Quand certains créaient leurs troupes et triomphaient à travers le monde, Anna Halprin a préféré s’occuper d’elle-même et des autres, tout en continuant de bousculer les traditions et d’aller de l’avant. « J’envie pourtant la nouvelle génération et prie pour qu’elle améliore notre façon de vivre. La danse sert aussi à cela. Si elle n’est pas une religion, au moins est-elle source de spiritualité. »

« Dance Deck »

article02La nouvelle génération ? Anna Halprin la fréquente justement tous les jours au Mountain Home Studio, entre ses salles de danses et surtout son studio extérieur plus communément appelé « Dance Deck » et qui a vu passer toute une génération d’artistes. « Mon mari Lawrence a conçu ce plateau dès que nous avons emménagé ici.

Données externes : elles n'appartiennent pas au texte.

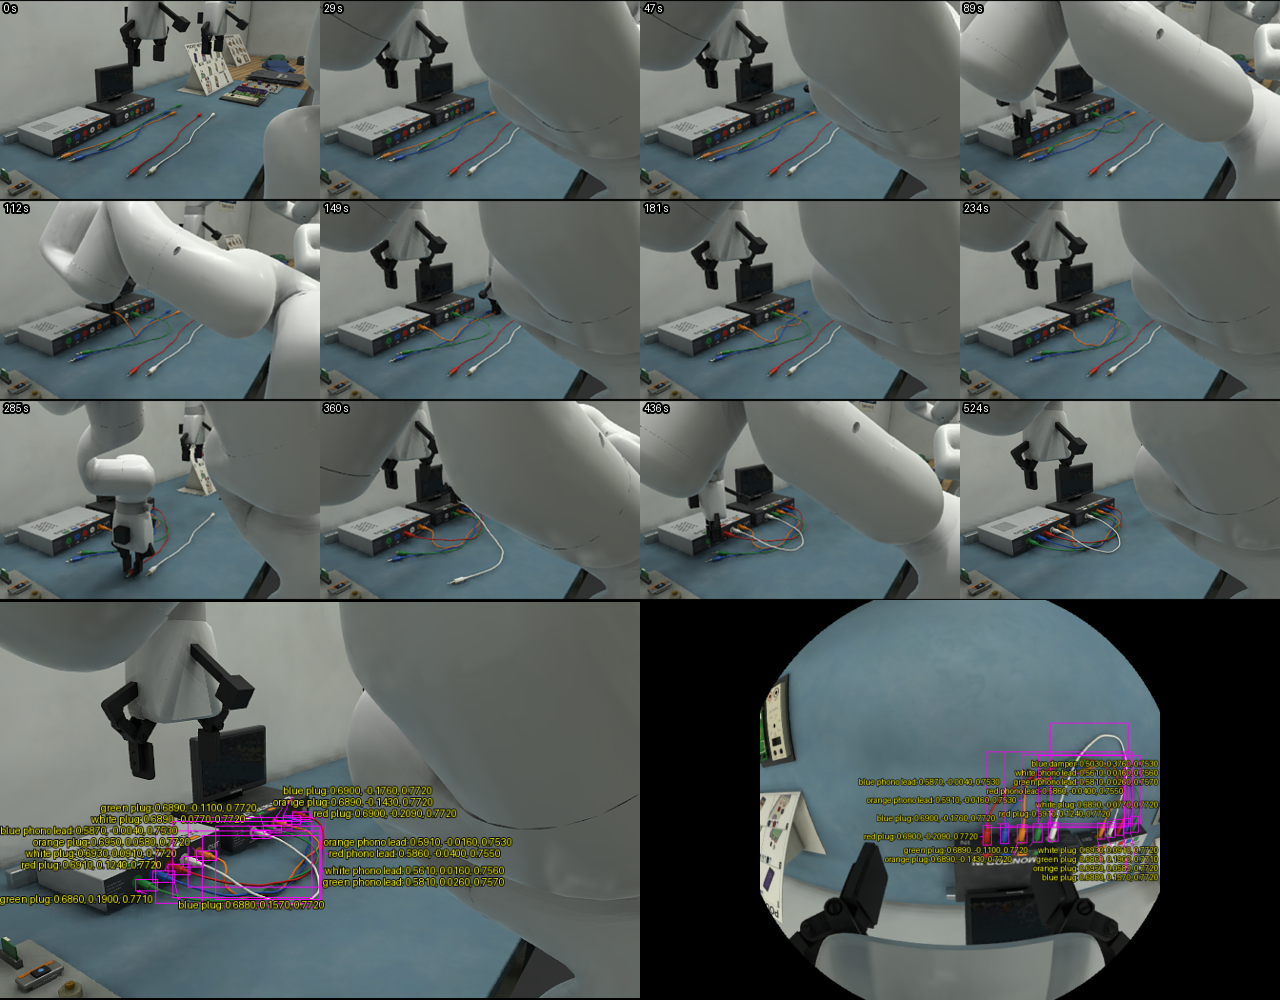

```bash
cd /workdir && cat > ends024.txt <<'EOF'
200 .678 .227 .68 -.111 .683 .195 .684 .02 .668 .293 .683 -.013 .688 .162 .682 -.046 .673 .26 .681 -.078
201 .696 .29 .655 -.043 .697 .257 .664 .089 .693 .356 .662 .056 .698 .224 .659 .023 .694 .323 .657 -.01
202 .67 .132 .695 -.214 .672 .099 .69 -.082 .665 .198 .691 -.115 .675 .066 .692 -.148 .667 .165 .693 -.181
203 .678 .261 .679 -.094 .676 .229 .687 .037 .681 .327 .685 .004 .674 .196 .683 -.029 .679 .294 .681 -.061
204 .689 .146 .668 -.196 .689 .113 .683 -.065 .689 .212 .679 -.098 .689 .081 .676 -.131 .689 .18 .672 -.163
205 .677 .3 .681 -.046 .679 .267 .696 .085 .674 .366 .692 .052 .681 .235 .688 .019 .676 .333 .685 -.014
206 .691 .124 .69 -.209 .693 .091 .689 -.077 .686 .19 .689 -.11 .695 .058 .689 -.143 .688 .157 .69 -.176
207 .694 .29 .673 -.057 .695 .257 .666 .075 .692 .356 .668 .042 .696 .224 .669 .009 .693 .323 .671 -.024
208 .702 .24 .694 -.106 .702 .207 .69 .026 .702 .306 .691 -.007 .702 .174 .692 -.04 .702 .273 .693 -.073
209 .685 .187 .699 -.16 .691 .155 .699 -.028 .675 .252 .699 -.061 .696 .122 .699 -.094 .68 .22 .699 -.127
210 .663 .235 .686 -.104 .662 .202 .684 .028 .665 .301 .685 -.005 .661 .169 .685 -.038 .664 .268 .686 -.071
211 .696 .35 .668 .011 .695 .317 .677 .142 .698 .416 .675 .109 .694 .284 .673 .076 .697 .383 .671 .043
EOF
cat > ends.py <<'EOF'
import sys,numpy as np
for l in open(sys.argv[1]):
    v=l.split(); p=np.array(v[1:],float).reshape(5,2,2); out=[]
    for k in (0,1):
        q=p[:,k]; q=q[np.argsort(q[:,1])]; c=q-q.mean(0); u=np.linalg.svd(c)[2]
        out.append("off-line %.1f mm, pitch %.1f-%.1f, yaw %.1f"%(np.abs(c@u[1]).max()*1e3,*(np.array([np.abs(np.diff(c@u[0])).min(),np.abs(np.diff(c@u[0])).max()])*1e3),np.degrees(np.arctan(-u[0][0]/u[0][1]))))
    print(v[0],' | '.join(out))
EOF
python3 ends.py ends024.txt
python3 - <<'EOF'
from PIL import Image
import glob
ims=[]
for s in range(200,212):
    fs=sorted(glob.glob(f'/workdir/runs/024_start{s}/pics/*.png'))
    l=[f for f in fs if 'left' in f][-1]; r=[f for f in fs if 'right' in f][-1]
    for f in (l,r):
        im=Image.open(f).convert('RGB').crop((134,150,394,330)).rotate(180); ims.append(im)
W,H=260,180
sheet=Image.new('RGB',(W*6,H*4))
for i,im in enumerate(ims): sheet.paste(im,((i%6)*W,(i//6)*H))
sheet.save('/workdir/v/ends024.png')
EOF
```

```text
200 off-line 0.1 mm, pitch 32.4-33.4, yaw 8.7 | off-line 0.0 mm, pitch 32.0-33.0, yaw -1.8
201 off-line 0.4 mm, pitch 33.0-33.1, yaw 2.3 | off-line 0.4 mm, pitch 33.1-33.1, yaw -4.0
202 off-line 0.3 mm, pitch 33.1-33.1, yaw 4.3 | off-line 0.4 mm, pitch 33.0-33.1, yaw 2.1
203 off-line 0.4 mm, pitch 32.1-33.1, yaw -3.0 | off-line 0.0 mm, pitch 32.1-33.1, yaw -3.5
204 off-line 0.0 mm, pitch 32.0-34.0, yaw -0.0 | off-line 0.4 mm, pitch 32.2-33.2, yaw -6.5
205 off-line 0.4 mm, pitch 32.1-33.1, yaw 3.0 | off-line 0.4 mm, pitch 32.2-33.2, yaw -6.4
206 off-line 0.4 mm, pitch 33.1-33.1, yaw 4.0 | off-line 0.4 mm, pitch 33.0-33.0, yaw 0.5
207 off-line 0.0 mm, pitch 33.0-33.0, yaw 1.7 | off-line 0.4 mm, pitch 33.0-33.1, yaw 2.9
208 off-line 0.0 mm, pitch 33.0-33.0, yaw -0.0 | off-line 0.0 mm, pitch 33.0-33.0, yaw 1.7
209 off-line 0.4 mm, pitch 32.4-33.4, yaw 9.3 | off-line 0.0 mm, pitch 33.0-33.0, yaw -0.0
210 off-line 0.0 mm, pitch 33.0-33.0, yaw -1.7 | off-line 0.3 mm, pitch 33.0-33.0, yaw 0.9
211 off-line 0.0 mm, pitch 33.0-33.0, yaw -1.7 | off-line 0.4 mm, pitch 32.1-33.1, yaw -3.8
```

Après la guerre du pacifique, nous avions prévu lui et moi de retourner en Israël pour vivre dans un Kibboutz. Mais nous avons au final choisi de nous installer près de la baie de San Francisco, en harmonie avec la nature et l’environnement. Lawrence a passé énormément de temps dans la forêt pour s’inspirer. Voici comment il aimait la définir » : « Cette plateforme de danse n’a rien d’un objet ; elle ne devient pas un objet dans le paysage, mais fait au contraire parti intégrante de celui-ci. » 

A 92 ans, Anna Halprin n’a jamais quitté ce paradis sur terre, mais continue à se poser des questions sur la vie après mort. « Je suis en train de travailler sur une nouvelle chorégraphie qui s’intitule « Beyond Death ». Je continue aussi de rendre hommage à mon mari en créant plusieurs chorégraphies. La dernière en date s’intitule In the Fever of Love. Elle trouve sa source dans les différents croquis érotiques que dessinait alors Lawrence en pleine guerre du pacifique. Je travaille de même toujours autant sur des variations de Parades and Changes. Nous avons même plusieurs dates de prévues à partir de février 2013 au Berkeley Art Museum !

En attendant, il est 9h54 au Montain Home Studio et Anna Halprin doit mettre fin à notre conversation. D’ici quelques minutes, elle retrouvera ses élèves pour une nouvelle séance qu’elle animera avec la même passion et énergie. De notre côté, il ne nous reste plus qu’une seule chose à faire : « danser sa vie » et maintenant.